Demandeur d’emploi

Avez-vous déjà franchi les portes d’un Pole emploi ? Il y a déjà longtemps de cela, j’avais demandé à mon patron de me licencier, compte tenu de la voie de garage dans laquelle il m’avait confinée. J’étais fermement opposée à l’idée de déposer ma démission sur son bureau, après dix ans de bons et loyaux services ! Après tout, j’avais payé mes cotisations comme n’importe quel salarié de l’entreprise. Après avoir négocié pied à pied, l’affaire fut entendue, je pouvais envisager une reconversion sereine et efficace avec le soutien de mes allocations chômage. Je n’imaginais pas, à l’époque, ce que signifiait « humainement » d’entrer de plain-pied dans la caste des « demandeurs d’emploi » ; je mesurais encore moins le niveau de pollution véhiculé par cette appellation très contrôlée…
Et si le fléau du chômage commençait avec ces deux mots contaminés qui polluent les perspectives ?
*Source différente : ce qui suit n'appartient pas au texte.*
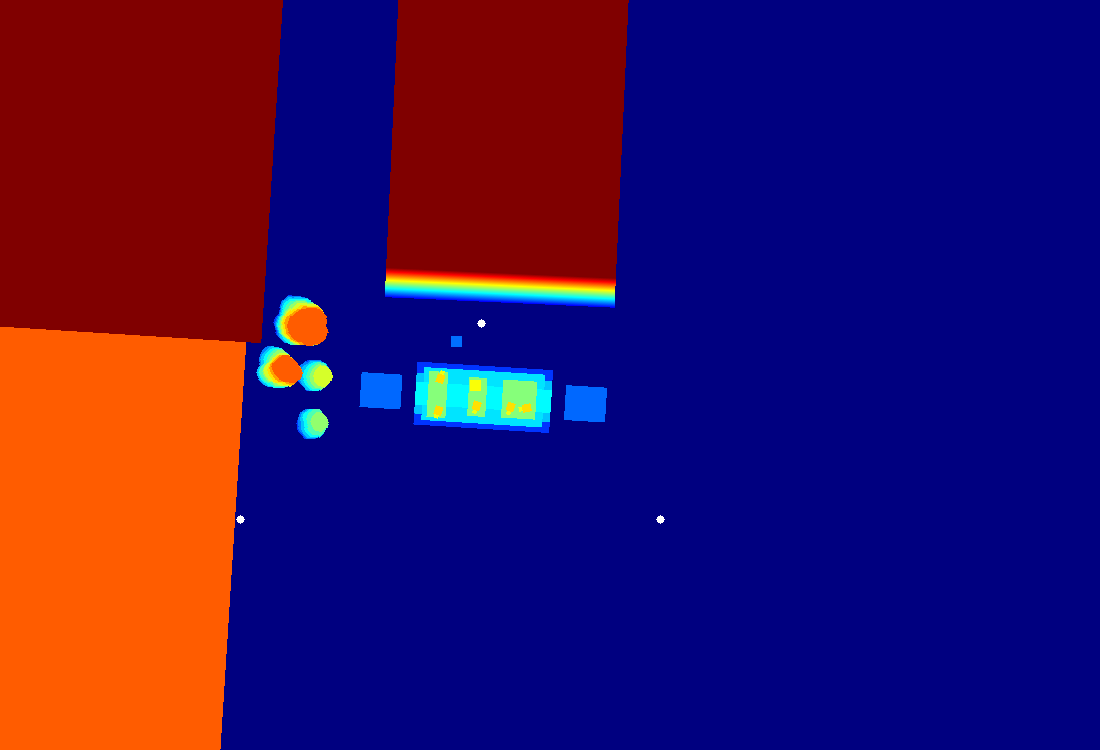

« DEMANDEUR D’EMPLOI » : Somme toute, rien de plus que la désignation d’une personne qui cherche un job. Pas de quoi en faire un fromage ! Mais, du verbe demander à ses associés synonymiques : réclamer, quémander ou mendier, la connotation du verbe demander s’immisce pernicieusement dans les esprits. Le rendez vous des mauvais esprits !
Le verbe demander place toujours l’individu en position d’infériorité par rapport à celui qui est sollicité. L’autre dispose du pouvoir, de la compétence ou du savoir-faire que le « demandeur » ne possède pas. Le chef d’entreprise est en position de supériorité par rapport au « demandeur d’emploi », coupable de n’avoir pas su garder le sien. Ce substantif, « demandeur », fait valoir ce que l’individu ne possède pas et oblitère ce dont il est pourvu : ses compétences ou son expérience. L’expression est, c’est un fait, insidieusement dévalorisante voire humiliante pour la personne sans travail, au demeurant détentrice de qualités et de compétences multiples, mais étiqueté de cette dénomination peu gratifiante : « demandeur d’emploi ». Mendiant, quoi !
Une appellation qui sape l’image de soi, gangrène la confiance en soi de l’individu et annihile l’estime qu’il s’accordait avant de se retrouver sans emploi. Résultat : la motivation du « demandeur d’emploi » se dégrade à la vitesse grand V et devient encore plus précaire que sa situation professionnelle. Car de quel emploi parle-t-on ? Le « demandeur d’emploi » devrait-il se satisfaire de n’importe quel job sous prétexte qu’il demande au lieu d’offrir ? La formulation rabaisse le niveau d’exigence de l’individu. Son impact émotionnel est, par conséquent, préjudiciable en terme d’image de soi, de combativité, de réactivité de l’individu sans travail, bref, préjudiciable à sa capacité de s’en sortir. Mais, à quoi ressemble l’avenir d’un dénommé « demandeur d’emploi » ?
La motivation de tout individu passe par son ego, donc par la reconnaissance des autres. Est-il gratifiant pour cet ego de se voir étiqueté de la sorte ? Comment ne pas devenir un perdant, un assisté, un SBF (sans boulot fixe) lorsque vous êtes confondu avec un statut dévalorisant : « demandeur d’emploi » ? Un chien perdu sans collier.  
Revisiter cette appellation serait un premier pas capital pour redonner une  image en valeur ajoutée à celui qui cherche un emploi et faire évoluer les mentalités. Qu’il ait des diplômes ou non, une expérience ou qu’il soit débutant, tout individu est le dépositaire d’un certain nombre de qualités et de compétences, effectives ou potentielles. C’est cela qu’il est indispensable de valoriser. Dans l’esprit du patron comme dans celui du salarié en quête d’un nouveau poste, celui-ci doit représenter une entreprise individuelle qui vend ses compétences au meilleur prix à une autre entreprise. Et si, le « demandeur d’emploi » se convertissait en « FOURNISSEUR DE COMPÉTENCES» ?

Quelle est la différence entre ces deux appellations ?

Le demandeur d’emploi accepte ou refuse le salaire qu’on lui propose sans songer à évaluer sa valeur financière. Le salaire lui convient ou non. Point.
Un fournisseur de compétences fonctionne comme un artisan. Il en a la mentalité tout en restant un salarié. Il est capable d’estimer ce qu‘il vaut sur le plan financier, c’est-à-dire la valeur argent du service qu’il est susceptible de rendre à l’entreprise qui l’embauche. Le fournisseur de compétences est motivé et vise un objectif précis, a priori. Le demandeur d’emploi cherche un travail. Sa motivation se limite à toucher un salaire à la fin du mois pour le temps qu’il accorde à sa fonction.